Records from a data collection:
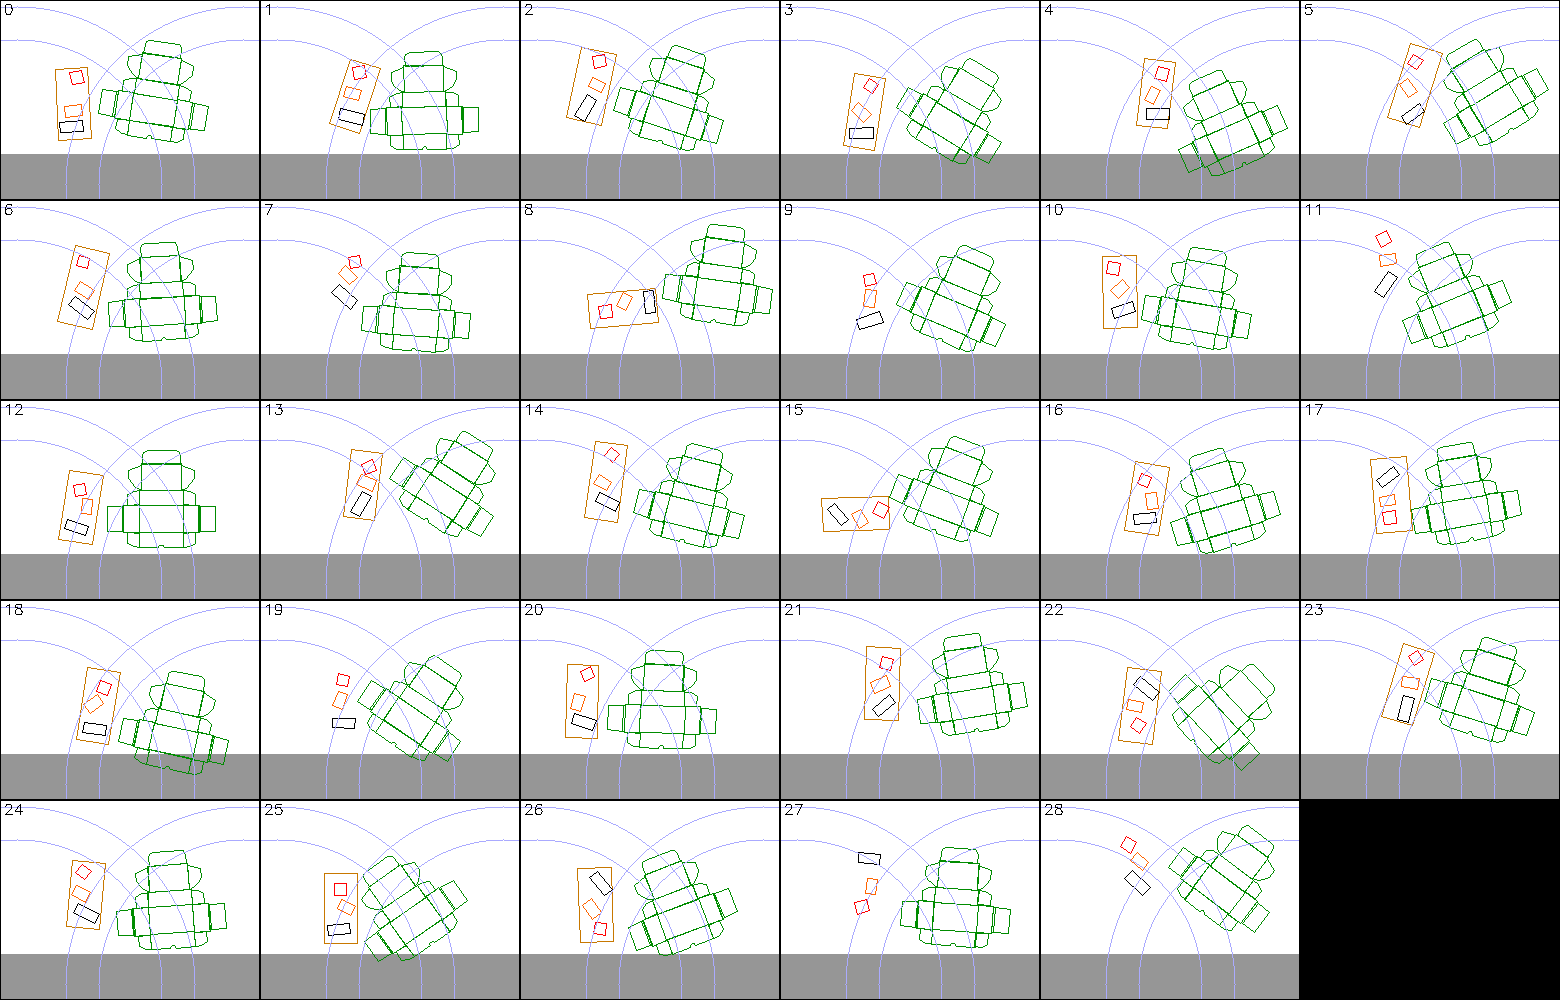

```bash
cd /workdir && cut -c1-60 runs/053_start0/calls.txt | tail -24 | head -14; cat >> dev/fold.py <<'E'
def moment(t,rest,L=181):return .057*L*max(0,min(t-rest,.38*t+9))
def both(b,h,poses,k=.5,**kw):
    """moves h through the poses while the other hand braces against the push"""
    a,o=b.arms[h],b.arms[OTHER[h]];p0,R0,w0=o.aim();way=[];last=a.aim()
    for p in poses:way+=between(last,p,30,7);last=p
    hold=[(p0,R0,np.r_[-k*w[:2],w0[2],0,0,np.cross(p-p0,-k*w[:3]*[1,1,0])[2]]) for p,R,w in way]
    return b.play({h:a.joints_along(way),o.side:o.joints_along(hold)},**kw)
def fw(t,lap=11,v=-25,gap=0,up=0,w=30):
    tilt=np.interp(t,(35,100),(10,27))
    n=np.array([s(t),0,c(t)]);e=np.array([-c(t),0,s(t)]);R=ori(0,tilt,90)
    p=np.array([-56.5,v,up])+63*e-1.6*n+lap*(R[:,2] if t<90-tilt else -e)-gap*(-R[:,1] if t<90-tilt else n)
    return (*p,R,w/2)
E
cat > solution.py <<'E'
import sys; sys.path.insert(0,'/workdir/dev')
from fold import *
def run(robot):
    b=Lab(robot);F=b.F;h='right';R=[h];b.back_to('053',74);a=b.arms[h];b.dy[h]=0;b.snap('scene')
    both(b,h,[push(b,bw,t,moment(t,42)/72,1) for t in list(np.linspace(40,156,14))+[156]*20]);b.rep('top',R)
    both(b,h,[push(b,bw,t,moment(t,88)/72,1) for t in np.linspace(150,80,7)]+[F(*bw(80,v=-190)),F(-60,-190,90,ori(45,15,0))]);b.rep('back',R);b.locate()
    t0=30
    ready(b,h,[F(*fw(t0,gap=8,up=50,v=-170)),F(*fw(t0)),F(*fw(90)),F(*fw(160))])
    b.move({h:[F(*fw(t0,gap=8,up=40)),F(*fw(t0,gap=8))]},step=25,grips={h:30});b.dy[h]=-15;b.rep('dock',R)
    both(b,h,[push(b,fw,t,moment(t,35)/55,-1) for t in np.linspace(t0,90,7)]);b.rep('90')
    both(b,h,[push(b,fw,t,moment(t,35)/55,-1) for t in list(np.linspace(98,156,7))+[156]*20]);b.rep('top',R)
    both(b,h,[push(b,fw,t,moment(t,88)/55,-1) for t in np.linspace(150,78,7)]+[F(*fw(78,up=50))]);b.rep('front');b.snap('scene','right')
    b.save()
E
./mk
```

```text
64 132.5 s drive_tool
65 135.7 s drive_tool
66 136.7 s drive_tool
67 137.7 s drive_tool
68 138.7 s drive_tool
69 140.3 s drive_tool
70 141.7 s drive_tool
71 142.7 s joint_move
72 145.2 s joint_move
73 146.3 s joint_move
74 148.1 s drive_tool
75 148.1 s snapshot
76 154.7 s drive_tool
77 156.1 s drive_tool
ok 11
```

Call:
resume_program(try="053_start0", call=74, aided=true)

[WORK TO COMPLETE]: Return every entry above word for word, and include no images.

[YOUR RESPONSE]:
```bash
cd /workdir && cut -c1-60 runs/053_start0/calls.txt | tail -24 | head -14; cat >> dev/fold.py <<'E'
def moment(t,rest,L=181):return .057*L*max(0,min(t-rest,.38*t+9))
def both(b,h,poses,k=.5,**kw):
    """moves h through the poses while the other hand braces against the push"""
    a,o=b.arms[h],b.arms[OTHER[h]];p0,R0,w0=o.aim();way=[];last=a.aim()
    for p in poses:way+=between(last,p,30,7);last=p
    hold=[(p0,R0,np.r_[-k*w[:2],w0[2],0,0,np.cross(p-p0,-k*w[:3]*[1,1,0])[2]]) for p,R,w in way]
    return b.play({h:a.joints_along(way),o.side:o.joints_along(hold)},**kw)
def fw(t,lap=11,v=-25,gap=0,up=0,w=30):
    tilt=np.interp(t,(35,100),(10,27))
    n=np.array([s(t),0,c(t)]);e=np.array([-c(t),0,s(t)]);R=ori(0,tilt,90)
    p=np.array([-56.5,v,up])+63*e-1.6*n+lap*(R[:,2] if t<90-tilt else -e)-gap*(-R[:,1] if t<90-tilt else n)
    return (*p,R,w/2)
E
cat > solution.py <<'E'
import sys; sys.path.insert(0,'/workdir/dev')
from fold import *
def run(robot):
    b=Lab(robot);F=b.F;h='right';R=[h];b.back_to('053',74);a=b.arms[h];b.dy[h]=0;b.snap('scene')
    both(b,h,[push(b,bw,t,moment(t,42)/72,1) for t in list(np.linspace(40,156,14))+[156]*20]);b.rep('top',R)
    both(b,h,[push(b,bw,t,moment(t,88)/72,1) for t in np.linspace(150,80,7)]+[F(*bw(80,v=-190)),F(-60,-190,90,ori(45,15,0))]);b.rep('back',R);b.locate()
    t0=30
    ready(b,h,[F(*fw(t0,gap=8,up=50,v=-170)),F(*fw(t0)),F(*fw(90)),F(*fw(160))])
    b.move({h:[F(*fw(t0,gap=8,up=40)),F(*fw(t0,gap=8))]},step=25,grips={h:30});b.dy[h]=-15;b.rep('dock',R)
    both(b,h,[push(b,fw,t,moment(t,35)/55,-1) for t in np.linspace(t0,90,7)]);b.rep('90')
    both(b,h,[push(b,fw,t,moment(t,35)/55,-1) for t in list(np.linspace(98,156,7))+[156]*20]);b.rep('top',R)
    both(b,h,[push(b,fw,t,moment(t,88)/55,-1) for t in np.linspace(150,78,7)]+[F(*fw(78,up=50))]);b.rep('front');b.snap('scene','right')
    b.save()
E
./mk
```

```text
64 132.5 s drive_tool
65 135.7 s drive_tool
66 136.7 s drive_tool
67 137.7 s drive_tool
68 138.7 s drive_tool
69 140.3 s drive_tool
70 141.7 s drive_tool
71 142.7 s joint_move
72 145.2 s joint_move
73 146.3 s joint_move
74 148.1 s drive_tool
75 148.1 s snapshot
76 154.7 s drive_tool
77 156.1 s drive_tool
ok 11
```

Call:
resume_program(try="053_start0", call=74, aided=true)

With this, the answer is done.